NEWS-HR

Sigma Company Limited is facing a s.304 (Application for unfair dismissal remedy) lodged by an ex-staff member (Mitchell) in Darwin.

The prosecution over the death of a worker on the new Royal Adelaide Hospital will not go to trial after the State Government dropped all charges against the hospital’s builder. The state’s construction union was this afternoon informed through the Attorney General’s department that SafeWork SA had dropped its prosecution against HYLC and sub-contractor SRG Building over the death of Jorge Castillo Riffo in November 2014. Mr Riffo was working on a scissor lift at the site when he was crushed against concrete. The prosecution against HYLC and sub-contractor SRG Building for alleged workplace safety breaches was set down for a 10-day trial from today.

A s.210 (Enterprise agreement) variation application by the Australian Nursing and Midwifery Federation for the Toosey Ltd Enterprise Agreement 2015 has been agreed by Senior Deputy President Hamberger in Sydney on the 9 February 2017.

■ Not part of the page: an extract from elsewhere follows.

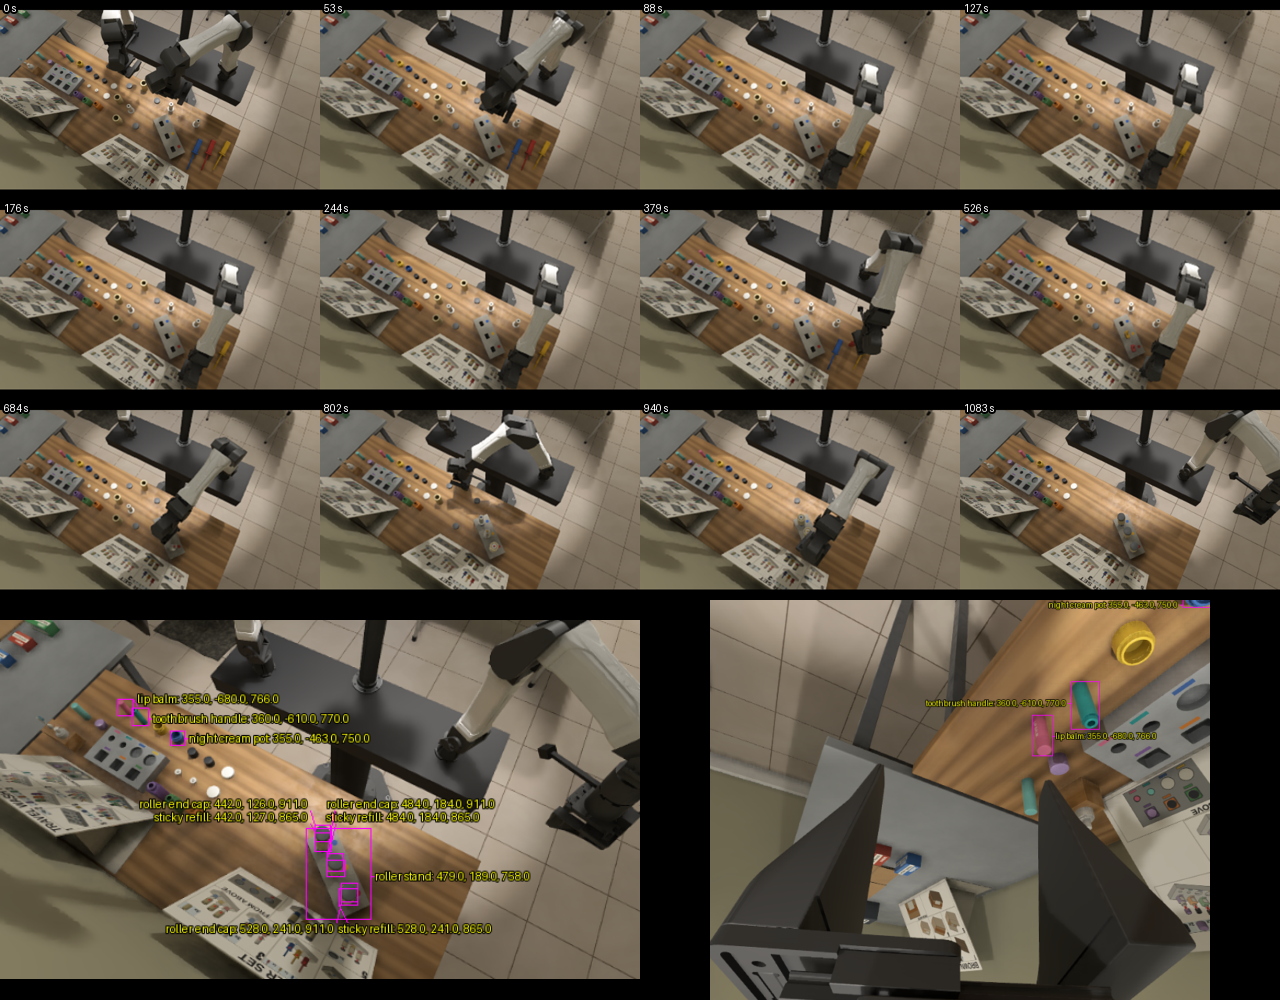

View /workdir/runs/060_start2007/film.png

A de facto carer who instructed two intellectually disabled people to participate in sex acts while he filmed them has been jailed for at least two-and-a-half years. The 55-year-old-man, who cannot be identified for legal reasons, was found guilty of two counts of rape and two counts of indecent filming, and pleaded guilty to threatening another carer who found out about the abuse. South Australia’s District Court heard the man had been a de facto carer to a young intellectually disabled woman.

As South Australian nurses call for the right to refuse treatment to aggressive patients, the State Government has unveiled a new social media campaign aimed at curbing violence in hospital emergency departments. The campaign comprises a 30-second video which dramatises the type of hostile encounter routinely experienced by hospital staff. Health workers are dealing with violence on a daily basis, including being threatened with infected blood and having drink cans thrown at them, according to the Nursing and Midwifery Federation. Government statistics show the number of code black incidents, where the safety of hospital staff is threatened, is rising. So far in 2016–17 there have been 6,245 code blacks, compared to 4,765 at the same time in 2015–16. That increase is partly due to rising levels of substance abuse, including the drug ice, Health Minister Jack Snelling said. But it also reflects a greater propensity by staff to declare code black.

A sharp inhale of breath from those gathered in the public gallery of the Newcastle Supreme Court on Thursday. Then cheering and applause. And finally, tears. So many tears. Moments earlier Graham Anthony George Sloane, 68, had been found guilty of murder over the stabbing death of Windale aged-care worker Renee Mitchell.

Oamaru Hospital director of nursing and community services Colleen Moore is going to retire next week.

A rogue Westpac banker who fraudulently loaned millions of dollars to elderly pensioners, including a 98-year-old nursing home resident with advanced dementia, has been sentenced to three years’ jail. But he will be released in six months on a good behaviour bond. Westpac’s former Pacific Fair home lending manager David St Pierre faced a sentencing hearing in Southport District Court today after pleading guilty to the ‘calculated’ dishonesty. The court heard he arranged about $4 million in loans to mainly elderly customers to invest in a Ponzi scheme called Capital Growth International Club which later collapsed. The victims, including aged and disability pensioners, were loaned up to $565,000 each by Westpac after St Pierre, now 46, falsely inflated their incomes and/or assets. Customers were promised returns of up to 20 per cent a year to invest in CGIC and were told by St Pierre their money was ‘safe’. But they lost between $78,000 and $540,000 each after CGIC went into liquidation in 2011. The 98-year-old lost $440,000 while a 74-year-old male pensioner lost $448,000. Crown prosecutor Bruce Mumford told the court that St Pierre’s dishonesty was ‘calculated, elaborate and determined’. Judge David Kent QC said St Pierre had been either dishonest or ‘extremely reckless’. Defence barrister Chris Wilson said St Pierre, a father-of-four, had been sacked by Westpac, banned for life from the finance industry, gone bankrupt, publicly shamed and was now working as a car salesman. St Pierre was sentenced today after pleading guilty to the massive scam in November last year. He was originally charged with seven counts of fraud and was expected to face an eight-day trial but confessed to his crimes before he was to face a jury.